ASSIGNMENT OF MEMBERSHIP INTEREST

Contract Categories: Business Finance - Assignment Agreements
EX-10.3.2.2 4 dex10322.htm ASSIGNMENT OF MEMBERSHIP INTEREST Assignment of Membership Interest

Exhibit 10.3.2.2

 

ASSIGNMENT OF MEMBERSHIP INTEREST

 

THIS ASSIGNMENT OF MEMBERSHIP INTEREST (this “Assignment”) is made as of this 5th day of February, 2004 (the “Effective Date”), by and between D. LEE McCREARY, JR. (“Assignor”) and ELDERTRUST OPERATING LIMITED PARTNERSHIP, a Delaware limited partnership (“Assignee”).

 

WHEREAS, Assignor is the sole member of CABOT ALF, L.L.C., a Delaware limited liability company (the “Company”), pursuant to that certain Operating Agreement of Limited Partnership of Cabot ALF, L.L.C. dated as of October 23, 1998 (the “Operating Agreement”); and

 

WHEREAS, pursuant to that Option Agreement between Assignor and Assignee (the “Option Agreement”), dated September 25, 2002, Assignor granted to Assignee an option to purchase Assignor’s membership interest as the sole member of the Company (the “Membership Interest”); and

 

WHEREAS, Assignee has exercised its option to purchase Assignee’s Membership Interest; and

 

WHEREAS, Massachusetts Housing Finance Agency has been obtained in accordance with the terms of the Option Agreement and the parties wish to effect the transfer of Assignor’s Membership Interest to Assignee in accordance with the terms of the Option Agreement and as set forth below;

 

NOW, THEREFORE, for good and valuable consideration, the receipt and sufficiency of which are hereby acknowledged, the parties hereto agree as follows:

 

1. Assignor hereby assigns to Assignee, and Assignee hereby accepts from Assignor, all of the Membership Interest, together with all of Assignor’s right, title and interest as the sole member of the Company under the Operating Agreement, under any other documents related to the Membership Interest or under applicable law and in and to any and all of (a) the Company’s assets, and (b) any and all of Assignor’s other rights under the Operating Agreement.

 

2. On the Effective Date, for and in consideration of the assignment to Assignee pursuant to paragraph 1 above, Assignee shall pay to Assignor a purchase price in the amount of Seventeen Thousand Three Hundred Two and 53/100 dollars ($17,302.53) in cash by wire transfer, certified or bank check, or delivery of other immediately available funds.

 

3. To induce the Assignee to enter into this Assignment and to accept the assignment of the Membership Interest, Assignor hereby represents and warrants to Assignee that Assignor owns the Membership Interest, free and clear of all security interests, liens, adverse claims, pledges, options, rights of first refusal, limitations on voting rights, charges and any other encumbrances of any nature whatsoever.

 

4. Assignee hereby is admitted as the sole member of the Company and shall have all the rights, obligations and responsibilities of the sole member arising or accruing after the date hereof under the Operating Agreement granted to the sole member. Any references to the sole member or the “Member” in the Operating Agreement with respect to the period from and after the date hereof shall be deemed to mean Assignee as admitted to the Company hereunder.
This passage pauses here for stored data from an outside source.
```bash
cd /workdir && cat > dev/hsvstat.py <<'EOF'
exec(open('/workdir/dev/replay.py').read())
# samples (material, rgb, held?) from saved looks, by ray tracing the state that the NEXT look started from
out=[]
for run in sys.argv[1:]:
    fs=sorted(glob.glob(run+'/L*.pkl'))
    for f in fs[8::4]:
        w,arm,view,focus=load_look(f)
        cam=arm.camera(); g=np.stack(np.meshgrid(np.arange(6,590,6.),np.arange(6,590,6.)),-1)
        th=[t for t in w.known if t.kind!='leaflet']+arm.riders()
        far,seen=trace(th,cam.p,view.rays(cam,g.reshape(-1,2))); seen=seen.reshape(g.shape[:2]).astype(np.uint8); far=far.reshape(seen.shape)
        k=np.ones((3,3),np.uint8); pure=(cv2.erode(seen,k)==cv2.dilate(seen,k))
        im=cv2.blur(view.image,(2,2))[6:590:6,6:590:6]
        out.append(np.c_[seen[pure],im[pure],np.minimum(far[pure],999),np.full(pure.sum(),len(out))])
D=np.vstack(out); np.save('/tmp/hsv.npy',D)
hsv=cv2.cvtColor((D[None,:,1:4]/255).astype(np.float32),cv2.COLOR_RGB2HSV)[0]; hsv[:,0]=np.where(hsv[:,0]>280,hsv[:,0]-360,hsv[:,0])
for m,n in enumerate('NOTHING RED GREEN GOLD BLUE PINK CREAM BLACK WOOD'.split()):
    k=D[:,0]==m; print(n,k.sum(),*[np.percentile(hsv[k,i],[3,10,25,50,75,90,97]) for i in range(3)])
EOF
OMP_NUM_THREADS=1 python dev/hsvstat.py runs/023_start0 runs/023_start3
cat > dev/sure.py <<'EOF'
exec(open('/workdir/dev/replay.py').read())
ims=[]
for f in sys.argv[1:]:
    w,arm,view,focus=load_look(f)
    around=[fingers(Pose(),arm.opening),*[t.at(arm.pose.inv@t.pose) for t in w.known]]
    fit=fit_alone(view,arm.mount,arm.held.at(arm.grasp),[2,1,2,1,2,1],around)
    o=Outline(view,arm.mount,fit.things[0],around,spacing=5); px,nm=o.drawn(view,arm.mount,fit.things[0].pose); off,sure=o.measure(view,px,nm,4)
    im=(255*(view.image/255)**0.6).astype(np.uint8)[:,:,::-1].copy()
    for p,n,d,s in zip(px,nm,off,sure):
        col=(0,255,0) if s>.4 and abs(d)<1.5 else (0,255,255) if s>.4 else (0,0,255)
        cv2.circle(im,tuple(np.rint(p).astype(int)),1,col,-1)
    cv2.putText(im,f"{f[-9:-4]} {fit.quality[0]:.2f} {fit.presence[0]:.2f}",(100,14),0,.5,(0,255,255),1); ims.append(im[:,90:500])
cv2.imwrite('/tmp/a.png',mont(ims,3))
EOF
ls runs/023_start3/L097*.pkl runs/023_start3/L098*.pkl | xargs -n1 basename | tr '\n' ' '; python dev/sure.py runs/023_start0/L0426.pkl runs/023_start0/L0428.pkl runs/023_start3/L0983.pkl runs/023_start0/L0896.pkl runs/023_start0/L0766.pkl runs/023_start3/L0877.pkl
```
5. Assignee hereby accepts the rights, responsibilities and obligations of the sole member arising or accruing after the date hereof under the Operating Agreement and agrees to assume and to be bound by the terms thereof.

 

6. Assignor hereby agrees to execute any other documents and take any other action as may be commercially reasonable to effectuate the transactions contemplated by this Assignment.

 

7. This Assignment constitutes the entire agreement of the parties hereto with respect to the subject matter hereof and supersedes all prior agreements and undertakings, both written and oral, between the parties hereto with respect to the subject matter hereof.

 

8. This Assignment shall bind and inure to the benefit of Assignor and Assignee and their respective successors and assigns.

 

9. This Assignment shall be governed by the laws of the State of Delaware without giving effect to any choice or conflict of law provision or rule that would cause the application of the laws of any other jurisdiction.

 

10. This Assignment may be executed in as many counterparts as may be required; and it shall not be necessary that the signatures of, or on behalf of, each party, or that the signatures of all persons required to bind any party, appear on each counterpart; but it shall be sufficient that the signature of; or on behalf of, each party, appear on one or more of the counterparts. All counterparts shall collectively constitute a single agreement.

 

11. Except as modified herein, all terms, covenants and conditions of the Operating Agreement shall remain in full force and effect. In the event of any conflict between the terms and provisions of the Operating Agreement and this Assignment, this Assignment shall prevail.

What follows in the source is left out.